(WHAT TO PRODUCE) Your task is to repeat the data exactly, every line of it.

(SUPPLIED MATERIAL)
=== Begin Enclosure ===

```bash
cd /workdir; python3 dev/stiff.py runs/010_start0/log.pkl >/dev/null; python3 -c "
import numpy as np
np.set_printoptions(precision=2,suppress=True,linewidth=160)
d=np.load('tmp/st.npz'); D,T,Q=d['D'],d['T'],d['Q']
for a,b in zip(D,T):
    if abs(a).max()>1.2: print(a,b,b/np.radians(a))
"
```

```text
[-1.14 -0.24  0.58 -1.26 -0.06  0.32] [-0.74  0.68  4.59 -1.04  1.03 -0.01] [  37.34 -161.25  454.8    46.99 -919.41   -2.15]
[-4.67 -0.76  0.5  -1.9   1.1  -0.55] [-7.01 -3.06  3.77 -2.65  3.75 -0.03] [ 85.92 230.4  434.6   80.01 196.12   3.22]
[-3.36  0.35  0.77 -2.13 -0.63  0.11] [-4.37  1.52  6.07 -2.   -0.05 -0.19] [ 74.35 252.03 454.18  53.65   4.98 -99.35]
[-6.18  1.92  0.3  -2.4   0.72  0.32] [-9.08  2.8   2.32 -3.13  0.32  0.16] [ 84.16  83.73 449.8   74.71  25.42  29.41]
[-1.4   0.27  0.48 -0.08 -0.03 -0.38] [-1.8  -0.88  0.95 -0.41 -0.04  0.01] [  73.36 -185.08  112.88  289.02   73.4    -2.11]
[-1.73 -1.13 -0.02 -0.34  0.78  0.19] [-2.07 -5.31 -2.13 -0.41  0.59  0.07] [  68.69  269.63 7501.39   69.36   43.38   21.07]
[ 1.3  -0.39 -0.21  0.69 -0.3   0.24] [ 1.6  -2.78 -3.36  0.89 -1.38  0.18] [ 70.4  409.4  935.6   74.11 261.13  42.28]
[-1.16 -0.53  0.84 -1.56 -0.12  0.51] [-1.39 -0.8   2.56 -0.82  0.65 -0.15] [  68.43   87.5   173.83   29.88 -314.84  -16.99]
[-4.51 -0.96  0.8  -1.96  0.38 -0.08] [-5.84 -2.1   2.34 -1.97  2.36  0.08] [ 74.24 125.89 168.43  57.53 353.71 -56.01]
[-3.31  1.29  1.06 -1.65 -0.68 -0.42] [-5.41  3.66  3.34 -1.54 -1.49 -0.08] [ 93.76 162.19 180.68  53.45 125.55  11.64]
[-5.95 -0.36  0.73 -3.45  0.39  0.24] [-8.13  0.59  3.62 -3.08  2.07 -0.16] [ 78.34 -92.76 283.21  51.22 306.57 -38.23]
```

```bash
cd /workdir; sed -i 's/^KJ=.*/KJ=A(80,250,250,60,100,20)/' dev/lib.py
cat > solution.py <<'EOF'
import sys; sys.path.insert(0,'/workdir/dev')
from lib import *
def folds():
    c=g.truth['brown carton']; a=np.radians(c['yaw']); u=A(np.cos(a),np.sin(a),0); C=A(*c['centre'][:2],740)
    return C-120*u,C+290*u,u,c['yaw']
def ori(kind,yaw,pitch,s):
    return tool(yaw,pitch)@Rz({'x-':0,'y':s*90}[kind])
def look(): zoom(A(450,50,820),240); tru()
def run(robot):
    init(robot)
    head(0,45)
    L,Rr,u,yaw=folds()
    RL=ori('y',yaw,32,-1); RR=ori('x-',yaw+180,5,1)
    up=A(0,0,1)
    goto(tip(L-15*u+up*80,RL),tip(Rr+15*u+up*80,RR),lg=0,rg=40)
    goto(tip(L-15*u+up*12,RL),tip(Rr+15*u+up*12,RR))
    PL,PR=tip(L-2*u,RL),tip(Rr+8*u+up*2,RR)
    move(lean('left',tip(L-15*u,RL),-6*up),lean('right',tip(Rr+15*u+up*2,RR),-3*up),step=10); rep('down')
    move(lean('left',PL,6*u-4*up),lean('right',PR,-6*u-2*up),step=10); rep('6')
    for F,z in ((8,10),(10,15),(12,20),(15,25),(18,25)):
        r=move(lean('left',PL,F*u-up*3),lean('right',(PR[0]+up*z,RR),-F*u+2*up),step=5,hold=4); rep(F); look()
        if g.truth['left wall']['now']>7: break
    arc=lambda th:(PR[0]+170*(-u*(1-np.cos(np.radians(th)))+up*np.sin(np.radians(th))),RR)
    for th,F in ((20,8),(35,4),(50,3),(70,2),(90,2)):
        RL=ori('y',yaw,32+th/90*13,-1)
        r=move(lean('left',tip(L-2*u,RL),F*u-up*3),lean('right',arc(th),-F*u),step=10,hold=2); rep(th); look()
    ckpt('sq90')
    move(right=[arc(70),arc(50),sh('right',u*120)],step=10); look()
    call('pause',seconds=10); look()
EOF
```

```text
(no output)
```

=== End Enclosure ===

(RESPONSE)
```bash
cd /workdir; python3 dev/stiff.py runs/010_start0/log.pkl >/dev/null; python3 -c "
import numpy as np
np.set_printoptions(precision=2,suppress=True,linewidth=160)
d=np.load('tmp/st.npz'); D,T,Q=d['D'],d['T'],d['Q']
for a,b in zip(D,T):
    if abs(a).max()>1.2: print(a,b,b/np.radians(a))
"
```

```text
[-1.14 -0.24  0.58 -1.26 -0.06  0.32] [-0.74  0.68  4.59 -1.04  1.03 -0.01] [  37.34 -161.25  454.8    46.99 -919.41   -2.15]
[-4.67 -0.76  0.5  -1.9   1.1  -0.55] [-7.01 -3.06  3.77 -2.65  3.75 -0.03] [ 85.92 230.4  434.6   80.01 196.12   3.22]
[-3.36  0.35  0.77 -2.13 -0.63  0.11] [-4.37  1.52  6.07 -2.   -0.05 -0.19] [ 74.35 252.03 454.18  53.65   4.98 -99.35]
[-6.18  1.92  0.3  -2.4   0.72  0.32] [-9.08  2.8   2.32 -3.13  0.32  0.16] [ 84.16  83.73 449.8   74.71  25.42  29.41]
[-1.4   0.27  0.48 -0.08 -0.03 -0.38] [-1.8  -0.88  0.95 -0.41 -0.04  0.01] [  73.36 -185.08  112.88  289.02   73.4    -2.11]
[-1.73 -1.13 -0.02 -0.34  0.78  0.19] [-2.07 -5.31 -2.13 -0.41  0.59  0.07] [  68.69  269.63 7501.39   69.36   43.38   21.07]
[ 1.3  -0.39 -0.21  0.69 -0.3   0.24] [ 1.6  -2.78 -3.36  0.89 -1.38  0.18] [ 70.4  409.4  935.6   74.11 261.13  42.28]
[-1.16 -0.53  0.84 -1.56 -0.12  0.51] [-1.39 -0.8   2.56 -0.82  0.65 -0.15] [  68.43   87.5   173.83   29.88 -314.84  -16.99]
[-4.51 -0.96  0.8  -1.96  0.38 -0.08] [-5.84 -2.1   2.34 -1.97  2.36  0.08] [ 74.24 125.89 168.43  57.53 353.71 -56.01]
[-3.31  1.29  1.06 -1.65 -0.68 -0.42] [-5.41  3.66  3.34 -1.54 -1.49 -0.08] [ 93.76 162.19 180.68  53.45 125.55  11.64]
[-5.95 -0.36  0.73 -3.45  0.39  0.24] [-8.13  0.59  3.62 -3.08  2.07 -0.16] [ 78.34 -92.76 283.21  51.22 306.57 -38.23]
```

```bash
cd /workdir; sed -i 's/^KJ=.*/KJ=A(80,250,250,60,100,20)/' dev/lib.py
cat > solution.py <<'EOF'
import sys; sys.path.insert(0,'/workdir/dev')
from lib import *
def folds():
    c=g.truth['brown carton']; a=np.radians(c['yaw']); u=A(np.cos(a),np.sin(a),0); C=A(*c['centre'][:2],740)
    return C-120*u,C+290*u,u,c['yaw']
def ori(kind,yaw,pitch,s):
    return tool(yaw,pitch)@Rz({'x-':0,'y':s*90}[kind])
def look(): zoom(A(450,50,820),240); tru()
def run(robot):
    init(robot)
    head(0,45)
    L,Rr,u,yaw=folds()
    RL=ori('y',yaw,32,-1); RR=ori('x-',yaw+180,5,1)
    up=A(0,0,1)
    goto(tip(L-15*u+up*80,RL),tip(Rr+15*u+up*80,RR),lg=0,rg=40)
    goto(tip(L-15*u+up*12,RL),tip(Rr+15*u+up*12,RR))
    PL,PR=tip(L-2*u,RL),tip(Rr+8*u+up*2,RR)
    move(lean('left',tip(L-15*u,RL),-6*up),lean('right',tip(Rr+15*u+up*2,RR),-3*up),step=10); rep('down')
    move(lean('left',PL,6*u-4*up),lean('right',PR,-6*u-2*up),step=10); rep('6')
    for F,z in ((8,10),(10,15),(12,20),(15,25),(18,25)):
        r=move(lean('left',PL,F*u-up*3),lean('right',(PR[0]+up*z,RR),-F*u+2*up),step=5,hold=4); rep(F); look()
        if g.truth['left wall']['now']>7: break
    arc=lambda th:(PR[0]+170*(-u*(1-np.cos(np.radians(th)))+up*np.sin(np.radians(th))),RR)
    for th,F in ((20,8),(35,4),(50,3),(70,2),(90,2)):
        RL=ori('y',yaw,32+th/90*13,-1)
        r=move(lean('left',tip(L-2*u,RL),F*u-up*3),lean('right',arc(th),-F*u),step=10,hold=2); rep(th); look()
    ckpt('sq90')
    move(right=[arc(70),arc(50),sh('right',u*120)],step=10); look()
    call('pause',seconds=10); look()
EOF
```

```text
(no output)
```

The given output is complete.